Midhope Reservoir is an upland body of fresh water that impounds moorland streams and overflows via Hagg Brook into the Little Don River in South Yorkshire, England. The reservoir was built by the Barnsley Corporation Waterworks, then becoming part of Yorkshire Water in 1973.

== History ==
The reservoir covers an area of 20 ha with an average depth of 9 m and typically stores 1,765,675 m3 of water. It has a catchment area of 443 ha, lies at a height of 245 m above sea level, and when is at water capacity level, covers 206,000 m2. The catchment area consists largely of forested land overlain on millstone grit and coal measures. When the water levels are low, the east bank of the reservoir reveals a strata of rock including sandstone, grey shale, blue shale, clay with iron nodules and black shale.

Plans were lodged with Westminster for Parliamentary approval in late 1894 with the scheme estimated to cost £170,000 and the reservoir was entitled as Hagg Brook, (Note: The text in the London Gazette reads as follows: "A reservoir (to be called the Hagg Brook Reservoir) to be situate [sic] wholly in the township of Bradfield, in the Parish of Ecclesfield, and to be formed by the means of an embankment across the valley of the Hagg Brook at a distance of 14 chains, or thereabouts, measured in a south-south-westerly direction from the bridge known as Hagg Bridge......" The same document indicates that another reservoir, named as Midhope Reservoir, was to be built downstream of Midhopestones between Midhopestones Corn Mill and Unsliven Bridge. This site is now Underbank reservoir.) the stream that it was to be built across.
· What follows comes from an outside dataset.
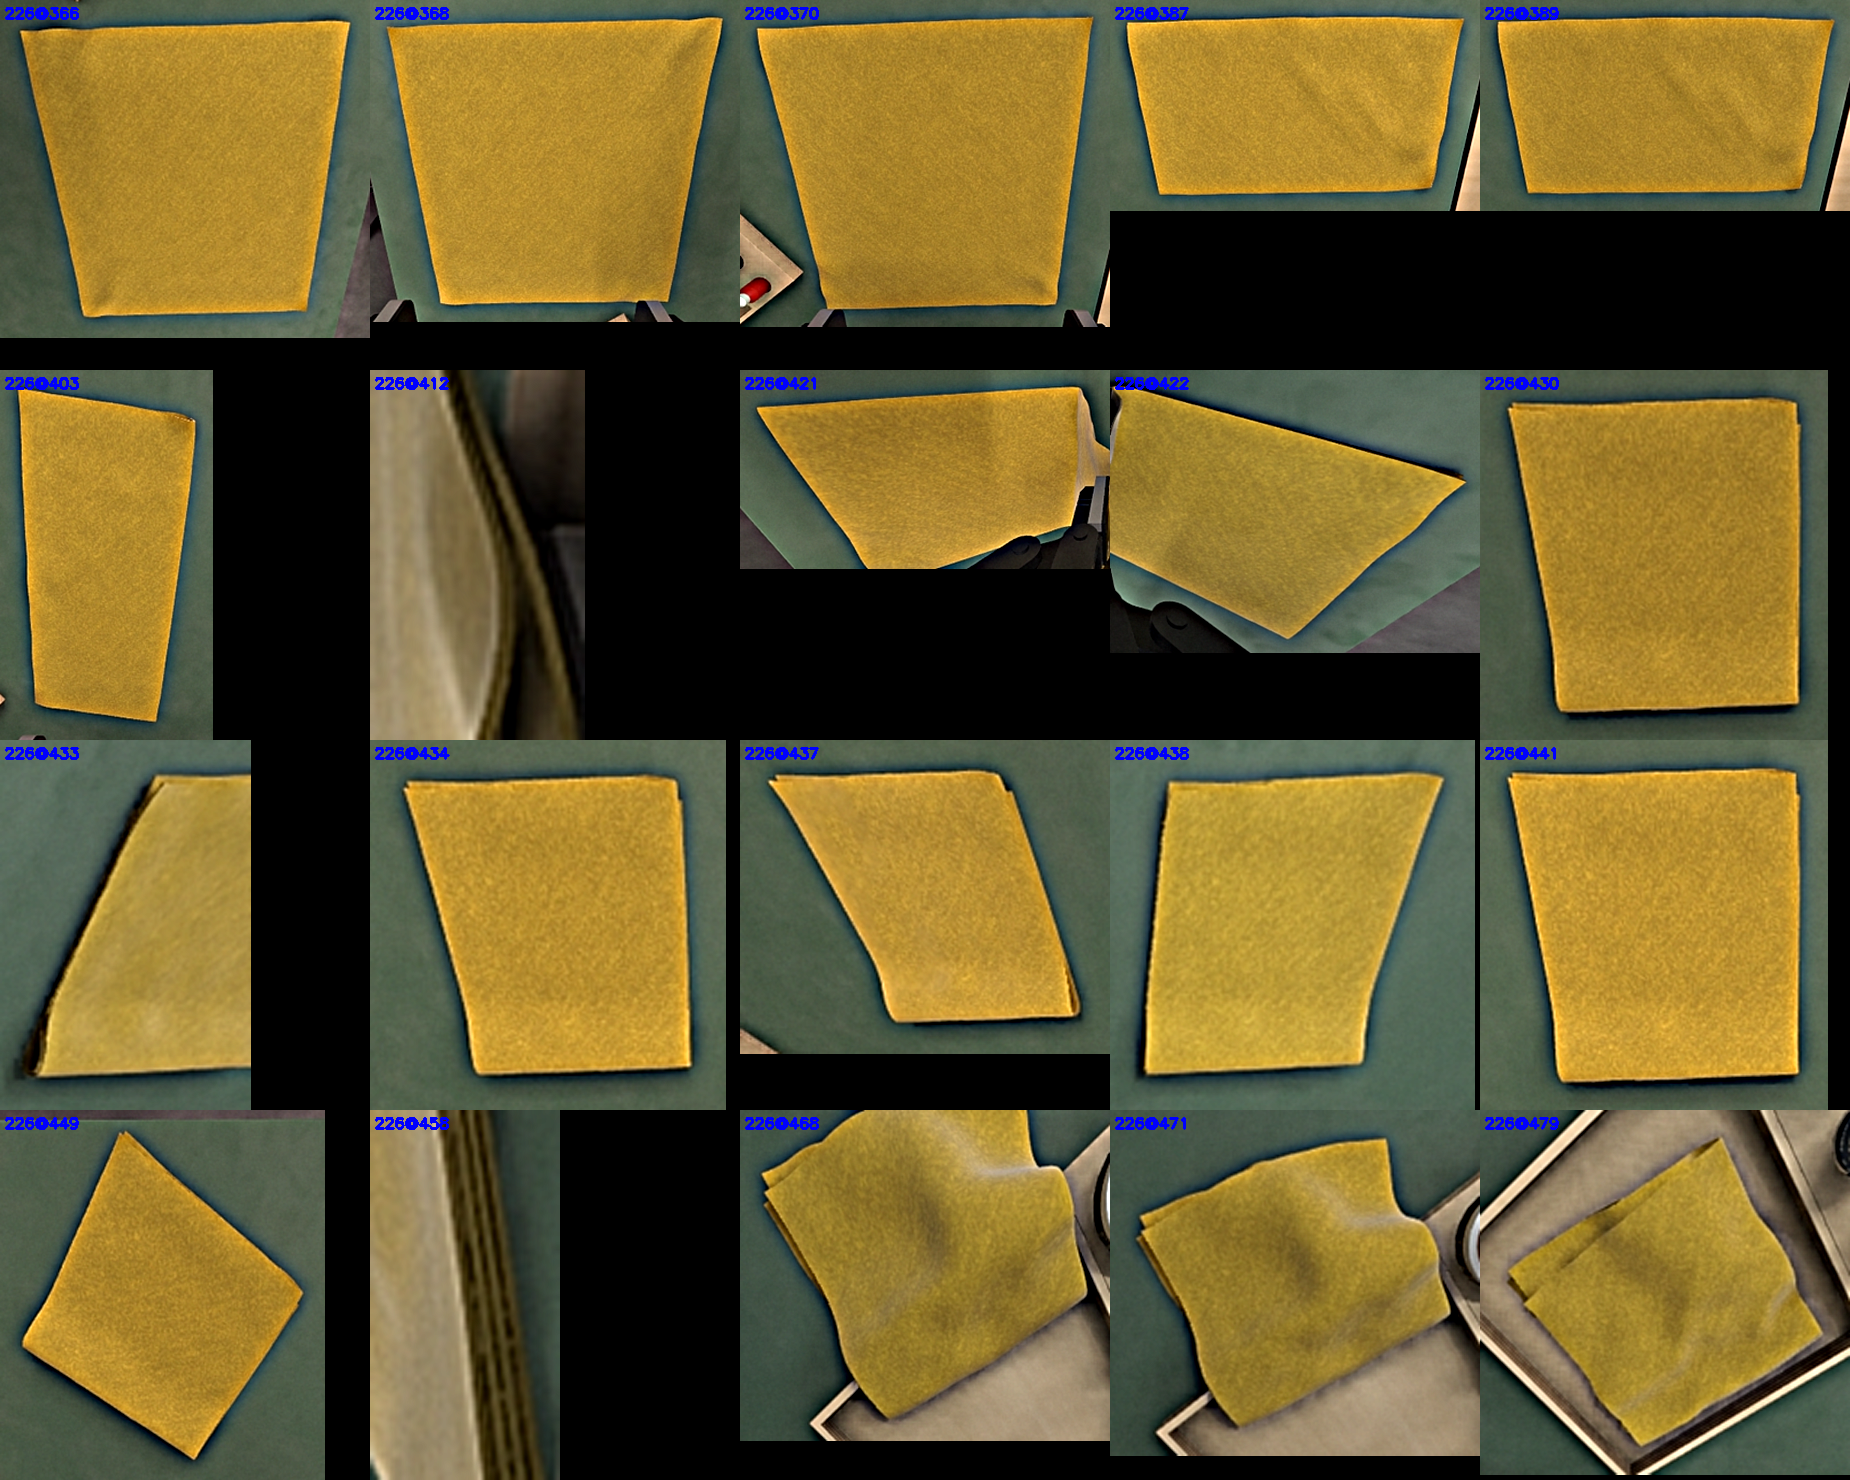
This was met with opposition from a number of landowners, and the corporations of Doncaster, Rotherham and Sheffield. The bill was held up in the House of Lords, and then a General Election in 1895 delayed its passing through Parliament. The bill was approved in 1896 as Barnsley Corporation (Water) Act 1896 (59 & 60 Vict. c. lii). An agreement was reached with the Sheffield Corporation regarding the building of their Langsett Reservoir; the Barnsley Corporation would allow a flow of water to enter the River Don system in order to compensate any loss of water during the building works if Midhope Reservoir was completed first. In October 1896, boreholes were drilled in the area of the dam.

Work on the site began in 1897 after an official sod-cutting ceremony. The valves of the reservoir were opened by the Lord Mayor of Barnsley on 25 June 1903, acting as a grand opening ceremony, however, work on the site continued, and it wasn't until March 1905 that the final clearance sale of locomotives, static engines, steam cranes and other items were listed in a final sale. The final cost of the works at 1905 was £300,000.

The embankment across Hagg Brook is a puddle-clay core which is 1,050 ft long, 26 ft thick, and 145 ft deep from the top of the embankment down to greatest depth of the trench, which was sunk to 50 ft below the surface. A house was built in 1912 for the reservoir manager, which included a tower so the manager could look down and view activity on the site. This was last used for its intended purpose in the 1950s, and after some time as a place for Yorkshire Water employees to stay, the house was sold off to a private owner in 2010.

The reservoir was built to accommodate the supply from Hagg Brook, Edgecliff Brook, Shaw Brook and Knall Brook. Originally, it had also been intended to supply the reservoir from Thickwoods Brook, but after some "considerable litigation", Thickwoods Brook was given over to supply the Sheffield Corporation's Langsett Reservoir, so Midhope was then designed to be slightly smaller in capacity than originally intended.

The westernmost portion of the reservoir is within the Peak District National Park. The reservoir is designated as an upland reservoir which is now part of Yorkshire Water's holdings, and supplies water directly for treatment, and also provides water to Underbank Reservoir which acts as a compensation reservoir.